On Thursday 02 May 2002 02:20, Anton Blanchard wrote:
>> From arch/ppc64/kernel/iSeries_setup.c:
>> * The iSeries may have very large memories ( > 128 GB ) and a partition
>> * may get memory in "chunks" that may be anywhere in the 2**52 real
>> * address space. The chunks are 256K in size.
>> Also check out CONFIG_MSCHUNKS code and see why I'd love to see a generic
>> solution to this problem.
On Fri, May 03, 2002 at 01:05:45AM +0200, Daniel Phillips wrote:
> Hmm, I just re-read your numbers above. Supposing you have 256 GB of
> 'installed' memory, divided into 256K chunks at random places in the 52
> bit address space, a hash table with 1M entries could map all that
> physical memory. You'd need 16 bytes or so per hash table entry, making
> the table 16MB in size.

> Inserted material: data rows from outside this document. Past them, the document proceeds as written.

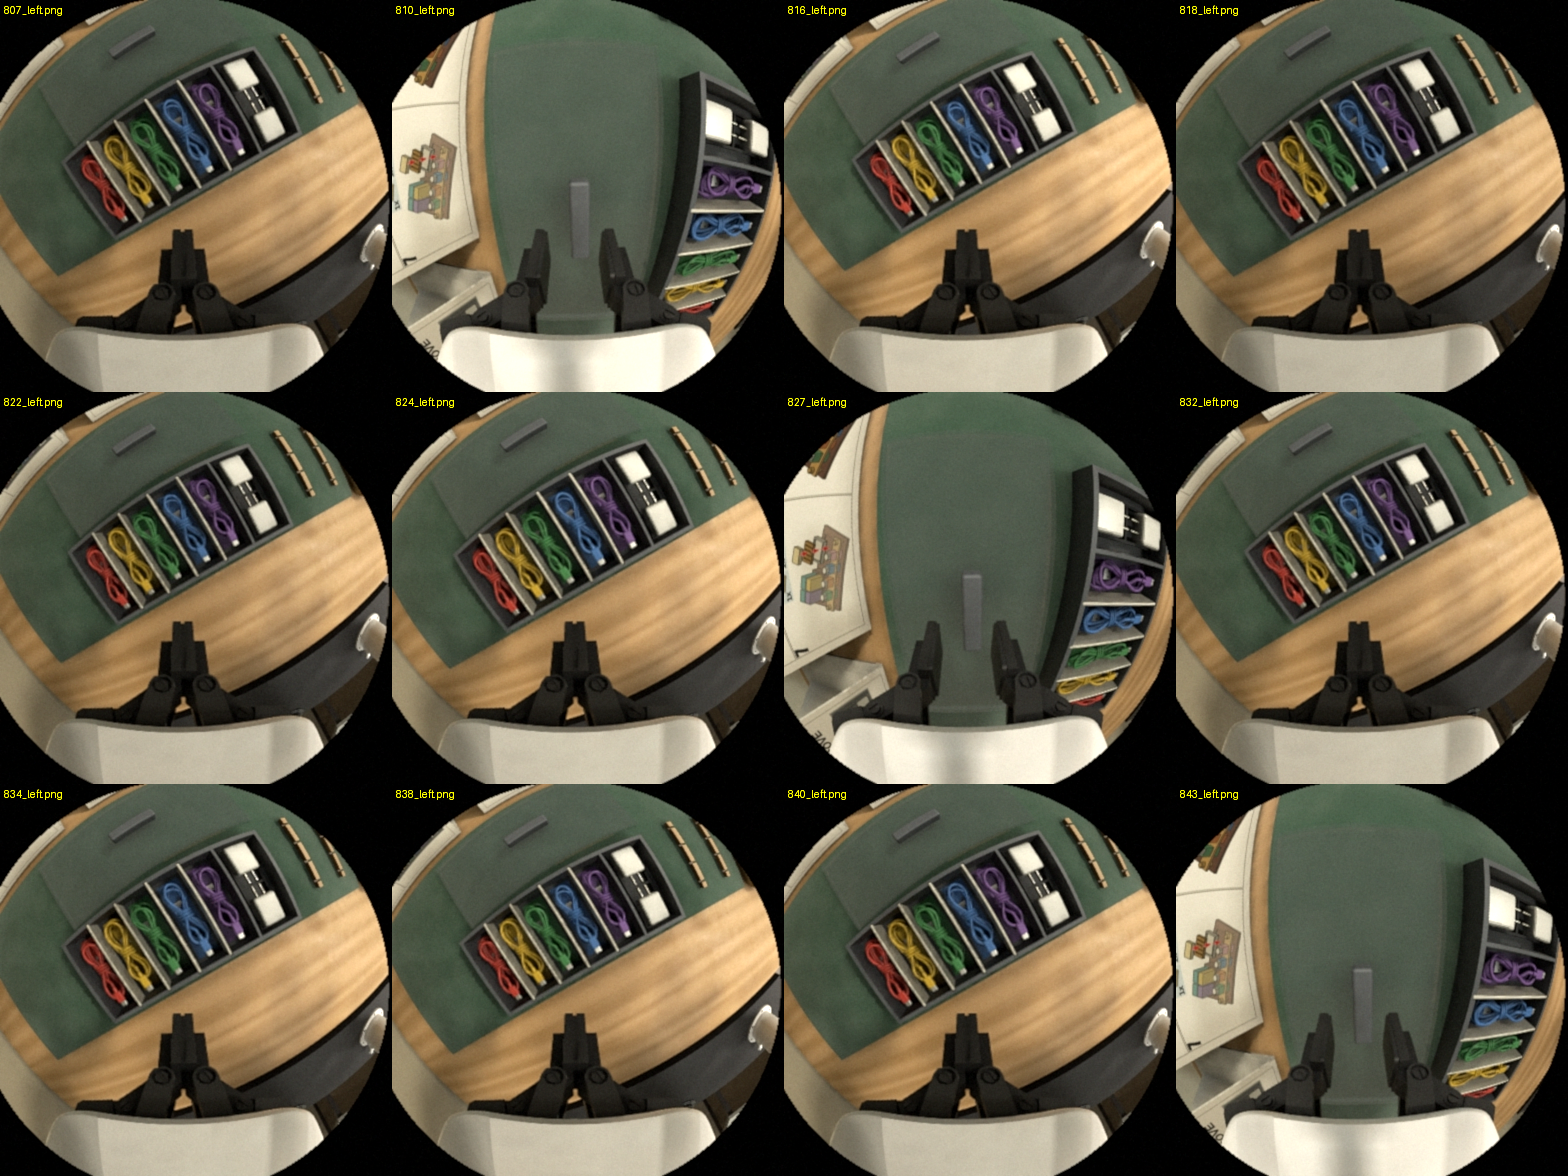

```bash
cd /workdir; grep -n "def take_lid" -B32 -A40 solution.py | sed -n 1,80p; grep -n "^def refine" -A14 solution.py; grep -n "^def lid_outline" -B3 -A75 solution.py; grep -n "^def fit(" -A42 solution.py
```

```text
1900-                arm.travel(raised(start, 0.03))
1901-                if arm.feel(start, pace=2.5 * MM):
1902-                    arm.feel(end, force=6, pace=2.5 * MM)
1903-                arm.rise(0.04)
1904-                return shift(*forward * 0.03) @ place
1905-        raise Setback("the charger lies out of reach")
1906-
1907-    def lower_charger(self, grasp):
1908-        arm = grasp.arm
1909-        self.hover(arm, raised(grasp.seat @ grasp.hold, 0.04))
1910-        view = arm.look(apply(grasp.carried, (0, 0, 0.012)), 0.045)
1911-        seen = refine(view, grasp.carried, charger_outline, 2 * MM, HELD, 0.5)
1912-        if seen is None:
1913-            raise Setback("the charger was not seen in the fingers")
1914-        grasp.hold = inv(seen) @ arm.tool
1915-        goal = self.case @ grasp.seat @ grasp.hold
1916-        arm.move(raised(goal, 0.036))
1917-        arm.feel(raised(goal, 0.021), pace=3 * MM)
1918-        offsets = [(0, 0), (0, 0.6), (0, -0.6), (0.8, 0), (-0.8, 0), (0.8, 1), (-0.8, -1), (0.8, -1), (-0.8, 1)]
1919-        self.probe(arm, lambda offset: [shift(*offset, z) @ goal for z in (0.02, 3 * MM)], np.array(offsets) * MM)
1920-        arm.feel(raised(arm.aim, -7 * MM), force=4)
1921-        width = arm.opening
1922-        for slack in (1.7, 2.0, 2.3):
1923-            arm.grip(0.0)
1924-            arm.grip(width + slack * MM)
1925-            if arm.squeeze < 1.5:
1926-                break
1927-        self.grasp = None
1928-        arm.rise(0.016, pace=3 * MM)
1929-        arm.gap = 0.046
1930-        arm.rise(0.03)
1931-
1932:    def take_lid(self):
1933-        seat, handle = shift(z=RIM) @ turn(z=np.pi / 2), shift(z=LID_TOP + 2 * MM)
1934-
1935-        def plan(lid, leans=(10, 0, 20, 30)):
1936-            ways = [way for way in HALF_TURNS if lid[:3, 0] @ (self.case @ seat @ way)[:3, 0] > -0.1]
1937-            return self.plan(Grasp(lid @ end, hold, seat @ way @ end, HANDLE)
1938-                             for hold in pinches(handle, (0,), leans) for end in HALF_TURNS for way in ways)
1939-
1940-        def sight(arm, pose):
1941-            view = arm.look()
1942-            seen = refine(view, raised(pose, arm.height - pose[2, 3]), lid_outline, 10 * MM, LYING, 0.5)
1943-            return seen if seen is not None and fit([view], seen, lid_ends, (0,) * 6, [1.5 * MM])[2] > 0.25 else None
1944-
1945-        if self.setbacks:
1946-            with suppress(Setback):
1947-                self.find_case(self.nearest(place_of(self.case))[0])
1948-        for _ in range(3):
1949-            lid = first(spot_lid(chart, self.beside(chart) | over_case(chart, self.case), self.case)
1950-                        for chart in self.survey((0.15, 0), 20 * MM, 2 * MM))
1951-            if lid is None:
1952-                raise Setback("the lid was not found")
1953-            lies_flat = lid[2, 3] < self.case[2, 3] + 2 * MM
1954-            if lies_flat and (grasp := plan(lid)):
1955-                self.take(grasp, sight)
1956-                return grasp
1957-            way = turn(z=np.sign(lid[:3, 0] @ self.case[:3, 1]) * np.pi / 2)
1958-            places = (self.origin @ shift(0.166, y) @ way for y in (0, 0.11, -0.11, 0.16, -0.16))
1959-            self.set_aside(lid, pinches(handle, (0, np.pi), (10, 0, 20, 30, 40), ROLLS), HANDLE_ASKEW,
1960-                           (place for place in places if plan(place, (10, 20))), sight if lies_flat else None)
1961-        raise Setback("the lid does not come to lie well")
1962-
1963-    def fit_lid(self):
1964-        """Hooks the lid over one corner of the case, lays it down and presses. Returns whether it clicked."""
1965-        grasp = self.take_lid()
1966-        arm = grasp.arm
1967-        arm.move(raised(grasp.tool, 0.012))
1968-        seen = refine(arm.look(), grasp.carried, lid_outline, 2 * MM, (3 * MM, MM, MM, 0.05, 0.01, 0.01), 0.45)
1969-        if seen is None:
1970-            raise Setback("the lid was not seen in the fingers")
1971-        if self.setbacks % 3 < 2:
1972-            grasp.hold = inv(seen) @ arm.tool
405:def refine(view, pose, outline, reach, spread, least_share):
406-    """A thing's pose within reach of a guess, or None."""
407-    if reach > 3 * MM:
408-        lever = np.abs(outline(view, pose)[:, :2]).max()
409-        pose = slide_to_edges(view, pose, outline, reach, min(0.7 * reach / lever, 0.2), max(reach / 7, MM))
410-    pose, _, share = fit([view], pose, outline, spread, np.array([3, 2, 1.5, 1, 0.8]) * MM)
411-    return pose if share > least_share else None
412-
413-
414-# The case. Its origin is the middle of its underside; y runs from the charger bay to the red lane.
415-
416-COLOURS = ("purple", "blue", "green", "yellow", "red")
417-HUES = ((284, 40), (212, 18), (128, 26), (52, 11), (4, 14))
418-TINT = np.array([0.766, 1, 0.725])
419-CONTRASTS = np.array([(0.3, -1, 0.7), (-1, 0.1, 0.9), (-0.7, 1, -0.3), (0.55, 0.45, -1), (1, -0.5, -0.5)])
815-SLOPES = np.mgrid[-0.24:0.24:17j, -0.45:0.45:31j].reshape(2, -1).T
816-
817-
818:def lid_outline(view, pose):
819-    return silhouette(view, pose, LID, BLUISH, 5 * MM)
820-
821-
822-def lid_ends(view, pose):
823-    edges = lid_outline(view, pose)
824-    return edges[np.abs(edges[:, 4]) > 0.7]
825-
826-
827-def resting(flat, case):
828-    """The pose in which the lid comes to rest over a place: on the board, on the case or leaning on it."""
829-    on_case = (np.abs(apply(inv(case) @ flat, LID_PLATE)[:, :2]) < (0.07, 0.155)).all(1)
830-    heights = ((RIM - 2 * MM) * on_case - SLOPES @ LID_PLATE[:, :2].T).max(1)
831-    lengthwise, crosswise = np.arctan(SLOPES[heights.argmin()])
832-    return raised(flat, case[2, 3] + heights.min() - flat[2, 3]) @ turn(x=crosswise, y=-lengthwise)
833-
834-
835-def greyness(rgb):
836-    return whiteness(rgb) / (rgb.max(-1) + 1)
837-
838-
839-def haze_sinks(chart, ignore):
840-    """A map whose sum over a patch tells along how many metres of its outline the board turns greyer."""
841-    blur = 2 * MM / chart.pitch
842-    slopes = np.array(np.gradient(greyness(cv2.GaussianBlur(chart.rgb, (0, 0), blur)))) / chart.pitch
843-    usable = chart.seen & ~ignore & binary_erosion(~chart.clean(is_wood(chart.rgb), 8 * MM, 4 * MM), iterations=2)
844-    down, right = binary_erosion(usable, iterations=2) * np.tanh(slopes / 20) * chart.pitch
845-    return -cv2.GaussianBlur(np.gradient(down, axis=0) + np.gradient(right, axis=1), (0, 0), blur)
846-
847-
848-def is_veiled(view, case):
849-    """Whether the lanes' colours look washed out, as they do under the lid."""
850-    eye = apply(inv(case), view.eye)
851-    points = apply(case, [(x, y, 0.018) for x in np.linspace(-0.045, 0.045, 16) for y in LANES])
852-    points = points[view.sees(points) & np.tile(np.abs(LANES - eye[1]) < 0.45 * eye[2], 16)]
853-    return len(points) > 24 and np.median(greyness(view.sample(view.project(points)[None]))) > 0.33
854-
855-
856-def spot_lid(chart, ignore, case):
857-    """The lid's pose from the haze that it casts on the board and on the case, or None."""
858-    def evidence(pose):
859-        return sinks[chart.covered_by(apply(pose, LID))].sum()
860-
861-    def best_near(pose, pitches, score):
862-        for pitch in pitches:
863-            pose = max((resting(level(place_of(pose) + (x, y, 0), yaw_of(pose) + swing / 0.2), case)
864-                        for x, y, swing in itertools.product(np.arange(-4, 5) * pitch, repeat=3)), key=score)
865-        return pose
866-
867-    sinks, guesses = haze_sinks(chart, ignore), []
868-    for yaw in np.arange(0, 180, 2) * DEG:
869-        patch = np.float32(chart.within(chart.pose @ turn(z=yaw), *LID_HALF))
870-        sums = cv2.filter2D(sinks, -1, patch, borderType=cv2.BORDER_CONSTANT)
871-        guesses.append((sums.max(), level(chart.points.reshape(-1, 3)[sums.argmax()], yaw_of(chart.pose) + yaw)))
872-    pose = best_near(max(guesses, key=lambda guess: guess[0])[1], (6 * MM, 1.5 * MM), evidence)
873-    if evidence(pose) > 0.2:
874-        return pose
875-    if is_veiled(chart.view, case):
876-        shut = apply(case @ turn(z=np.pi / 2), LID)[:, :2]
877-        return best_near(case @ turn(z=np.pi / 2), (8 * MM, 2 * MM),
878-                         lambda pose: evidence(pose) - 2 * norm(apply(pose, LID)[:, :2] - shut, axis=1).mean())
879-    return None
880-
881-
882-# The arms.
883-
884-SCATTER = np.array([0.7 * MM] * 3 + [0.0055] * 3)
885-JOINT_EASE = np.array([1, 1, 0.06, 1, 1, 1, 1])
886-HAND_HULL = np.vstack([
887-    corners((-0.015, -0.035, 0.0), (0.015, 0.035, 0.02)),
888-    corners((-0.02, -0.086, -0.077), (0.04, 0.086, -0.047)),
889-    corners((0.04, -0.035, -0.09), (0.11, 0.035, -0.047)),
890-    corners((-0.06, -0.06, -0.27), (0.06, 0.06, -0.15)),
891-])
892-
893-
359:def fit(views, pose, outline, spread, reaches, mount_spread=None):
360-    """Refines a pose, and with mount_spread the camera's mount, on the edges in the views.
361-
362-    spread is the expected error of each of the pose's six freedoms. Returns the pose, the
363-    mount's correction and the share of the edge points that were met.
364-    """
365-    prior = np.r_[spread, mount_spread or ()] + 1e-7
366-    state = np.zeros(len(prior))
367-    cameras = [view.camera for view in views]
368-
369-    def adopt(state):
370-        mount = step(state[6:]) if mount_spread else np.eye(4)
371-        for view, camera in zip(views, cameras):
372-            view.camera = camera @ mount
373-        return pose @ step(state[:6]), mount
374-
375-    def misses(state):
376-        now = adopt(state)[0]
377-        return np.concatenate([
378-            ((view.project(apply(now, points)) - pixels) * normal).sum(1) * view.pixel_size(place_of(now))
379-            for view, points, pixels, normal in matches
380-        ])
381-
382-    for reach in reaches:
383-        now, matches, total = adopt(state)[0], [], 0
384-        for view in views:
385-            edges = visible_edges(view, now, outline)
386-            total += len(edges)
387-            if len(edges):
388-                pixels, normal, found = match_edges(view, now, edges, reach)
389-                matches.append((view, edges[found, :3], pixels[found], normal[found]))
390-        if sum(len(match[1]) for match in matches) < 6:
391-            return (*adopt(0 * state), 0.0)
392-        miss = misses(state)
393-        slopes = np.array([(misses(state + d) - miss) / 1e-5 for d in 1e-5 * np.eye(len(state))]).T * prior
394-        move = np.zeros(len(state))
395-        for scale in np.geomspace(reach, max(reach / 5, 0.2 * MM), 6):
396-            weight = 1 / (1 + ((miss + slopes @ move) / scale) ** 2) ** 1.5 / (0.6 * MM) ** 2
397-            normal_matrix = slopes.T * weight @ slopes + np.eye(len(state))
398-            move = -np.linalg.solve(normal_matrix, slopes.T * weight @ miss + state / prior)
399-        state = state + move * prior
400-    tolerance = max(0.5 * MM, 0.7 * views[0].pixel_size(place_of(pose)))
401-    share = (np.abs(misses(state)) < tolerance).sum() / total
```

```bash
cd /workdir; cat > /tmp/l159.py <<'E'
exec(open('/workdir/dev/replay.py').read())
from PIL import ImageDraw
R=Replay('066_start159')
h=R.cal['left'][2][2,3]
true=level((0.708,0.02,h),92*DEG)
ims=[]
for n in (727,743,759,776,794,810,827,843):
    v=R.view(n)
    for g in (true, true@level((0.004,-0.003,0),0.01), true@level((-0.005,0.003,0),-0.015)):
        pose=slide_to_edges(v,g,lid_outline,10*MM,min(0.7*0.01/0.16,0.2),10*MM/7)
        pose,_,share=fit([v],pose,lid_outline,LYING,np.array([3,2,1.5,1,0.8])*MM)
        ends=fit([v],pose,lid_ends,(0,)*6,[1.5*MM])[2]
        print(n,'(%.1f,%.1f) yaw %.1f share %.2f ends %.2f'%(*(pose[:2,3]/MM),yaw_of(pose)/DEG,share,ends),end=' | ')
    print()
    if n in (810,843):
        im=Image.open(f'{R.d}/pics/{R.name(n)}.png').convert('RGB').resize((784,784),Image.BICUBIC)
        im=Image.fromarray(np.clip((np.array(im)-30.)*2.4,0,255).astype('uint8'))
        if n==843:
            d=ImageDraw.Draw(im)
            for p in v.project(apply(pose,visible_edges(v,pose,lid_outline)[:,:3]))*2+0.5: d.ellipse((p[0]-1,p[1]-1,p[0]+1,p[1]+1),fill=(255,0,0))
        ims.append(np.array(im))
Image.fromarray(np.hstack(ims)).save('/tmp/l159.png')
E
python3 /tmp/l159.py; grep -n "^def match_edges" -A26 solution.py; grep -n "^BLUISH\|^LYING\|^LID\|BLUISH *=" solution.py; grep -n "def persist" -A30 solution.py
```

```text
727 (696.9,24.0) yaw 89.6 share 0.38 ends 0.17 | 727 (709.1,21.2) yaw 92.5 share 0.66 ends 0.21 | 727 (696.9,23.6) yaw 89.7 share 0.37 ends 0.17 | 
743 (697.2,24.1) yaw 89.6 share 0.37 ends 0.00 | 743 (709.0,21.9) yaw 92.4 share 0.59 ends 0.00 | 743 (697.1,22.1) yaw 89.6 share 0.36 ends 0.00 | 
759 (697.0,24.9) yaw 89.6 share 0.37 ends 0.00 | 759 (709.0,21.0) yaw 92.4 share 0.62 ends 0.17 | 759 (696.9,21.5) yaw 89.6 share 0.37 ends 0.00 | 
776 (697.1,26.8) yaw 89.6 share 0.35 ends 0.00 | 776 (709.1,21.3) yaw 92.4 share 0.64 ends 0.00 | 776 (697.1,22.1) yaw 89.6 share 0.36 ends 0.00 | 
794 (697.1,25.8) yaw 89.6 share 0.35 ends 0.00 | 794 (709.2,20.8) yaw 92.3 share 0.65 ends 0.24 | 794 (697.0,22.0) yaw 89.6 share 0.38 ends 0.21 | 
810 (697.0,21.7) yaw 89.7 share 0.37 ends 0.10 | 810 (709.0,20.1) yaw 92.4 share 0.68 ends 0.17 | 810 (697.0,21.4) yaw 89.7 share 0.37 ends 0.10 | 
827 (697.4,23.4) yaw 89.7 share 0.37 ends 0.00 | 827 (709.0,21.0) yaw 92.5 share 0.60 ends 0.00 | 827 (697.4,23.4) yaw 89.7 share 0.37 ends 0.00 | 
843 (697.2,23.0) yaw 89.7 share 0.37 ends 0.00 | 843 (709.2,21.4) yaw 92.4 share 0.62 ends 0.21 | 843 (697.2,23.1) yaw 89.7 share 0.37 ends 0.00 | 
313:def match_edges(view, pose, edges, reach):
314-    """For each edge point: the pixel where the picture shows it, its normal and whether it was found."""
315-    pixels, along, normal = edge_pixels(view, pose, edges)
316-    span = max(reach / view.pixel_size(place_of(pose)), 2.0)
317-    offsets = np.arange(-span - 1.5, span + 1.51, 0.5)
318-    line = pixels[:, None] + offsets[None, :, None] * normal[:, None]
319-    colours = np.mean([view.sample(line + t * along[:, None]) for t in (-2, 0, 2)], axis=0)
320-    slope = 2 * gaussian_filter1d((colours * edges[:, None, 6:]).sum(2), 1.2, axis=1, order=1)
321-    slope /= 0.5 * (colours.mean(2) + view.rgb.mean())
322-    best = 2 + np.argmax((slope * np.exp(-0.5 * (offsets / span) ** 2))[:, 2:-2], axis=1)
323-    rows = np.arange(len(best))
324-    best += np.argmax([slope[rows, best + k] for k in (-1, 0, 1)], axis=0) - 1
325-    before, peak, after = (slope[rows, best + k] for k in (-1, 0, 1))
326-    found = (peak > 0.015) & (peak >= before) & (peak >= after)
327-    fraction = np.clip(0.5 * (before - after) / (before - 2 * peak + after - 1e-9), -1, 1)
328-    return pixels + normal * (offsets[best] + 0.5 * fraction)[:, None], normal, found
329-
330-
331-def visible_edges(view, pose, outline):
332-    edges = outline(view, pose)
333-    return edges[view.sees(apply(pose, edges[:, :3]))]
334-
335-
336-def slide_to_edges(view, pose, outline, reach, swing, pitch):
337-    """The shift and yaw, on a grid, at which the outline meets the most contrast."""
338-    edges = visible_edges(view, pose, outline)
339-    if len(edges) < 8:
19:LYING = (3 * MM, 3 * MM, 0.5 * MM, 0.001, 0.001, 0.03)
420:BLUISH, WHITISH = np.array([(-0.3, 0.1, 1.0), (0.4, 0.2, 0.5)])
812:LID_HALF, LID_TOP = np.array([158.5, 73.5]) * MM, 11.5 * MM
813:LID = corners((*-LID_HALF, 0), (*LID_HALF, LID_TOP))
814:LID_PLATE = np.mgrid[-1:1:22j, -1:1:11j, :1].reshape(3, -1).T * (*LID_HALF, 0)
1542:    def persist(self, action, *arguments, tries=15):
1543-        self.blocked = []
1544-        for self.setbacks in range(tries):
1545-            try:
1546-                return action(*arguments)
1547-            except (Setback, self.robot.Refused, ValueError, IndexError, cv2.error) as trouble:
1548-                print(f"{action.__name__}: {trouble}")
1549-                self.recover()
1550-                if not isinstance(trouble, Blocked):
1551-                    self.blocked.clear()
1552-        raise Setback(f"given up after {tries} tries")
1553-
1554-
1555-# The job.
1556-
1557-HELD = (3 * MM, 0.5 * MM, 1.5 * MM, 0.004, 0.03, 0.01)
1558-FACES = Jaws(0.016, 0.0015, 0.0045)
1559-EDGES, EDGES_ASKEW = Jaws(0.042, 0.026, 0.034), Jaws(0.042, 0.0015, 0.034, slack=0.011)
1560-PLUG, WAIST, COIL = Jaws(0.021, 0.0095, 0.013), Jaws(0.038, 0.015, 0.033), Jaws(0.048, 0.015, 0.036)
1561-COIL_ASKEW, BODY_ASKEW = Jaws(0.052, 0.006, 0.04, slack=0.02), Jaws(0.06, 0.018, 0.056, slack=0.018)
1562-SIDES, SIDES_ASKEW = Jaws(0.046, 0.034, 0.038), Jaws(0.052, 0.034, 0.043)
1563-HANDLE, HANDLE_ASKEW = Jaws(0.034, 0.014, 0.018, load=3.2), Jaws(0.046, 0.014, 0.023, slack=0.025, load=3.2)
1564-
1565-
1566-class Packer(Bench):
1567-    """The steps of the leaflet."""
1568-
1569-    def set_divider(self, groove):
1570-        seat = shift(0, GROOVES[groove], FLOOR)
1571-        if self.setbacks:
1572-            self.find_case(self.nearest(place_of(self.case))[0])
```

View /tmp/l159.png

This would be about .0006% of memory.
Doh! I made all that noise about "contiguously allocated" and the
relaxation of the contiguous allocation requirement on the aggregate
was the whole reason I liked trees so much! Regardless, if there's
virtual contiguity the table can work, and what can I say, it's not my
patch, and there probably isn't a real difference given that your
ratio to memory size is probably small enough to cope.
On Fri, May 03, 2002 at 01:05:45AM +0200, Daniel Phillips wrote:
> More-or-less equivalently, a tree could be used, with the tradeoff being
> a little better locality of reference vs more search steps. The hash
> structure can also be tweaked to improve locality by making each hash
> entry map several adjacent memory chunks, and hoping that the chunks tend
> to occur in groups, which they most probably do.
> I'm offering the hash table, combined with config_nonlinear as a generic
> solution.
Is the virtual remapping for virtual contiguity available at the time
this remapping table is set up? A 1M-entry table is larger than the
largest available fragment of physically contiguous memory even at
1B/entry. If it's used to direct the virtual remapping you might need
to perform some arch-specific bootstrapping phases. Also, what is the
recourse of a boot-time allocated table when it overflows due to the
onlining of sufficient physical memory? Or are there pointer links
within the table entries so as to provide collision chains? If so,
then the memory requirements are even larger... If you limit the size
of the table to consume an entire hypervisor-allocated memory fragment
would that not require boot-time allocation of a fresh chunk from the
hypervisor and virtually mapping the new chunk? How do you know what
the size of the table should be if the number of chunks varies dramatically?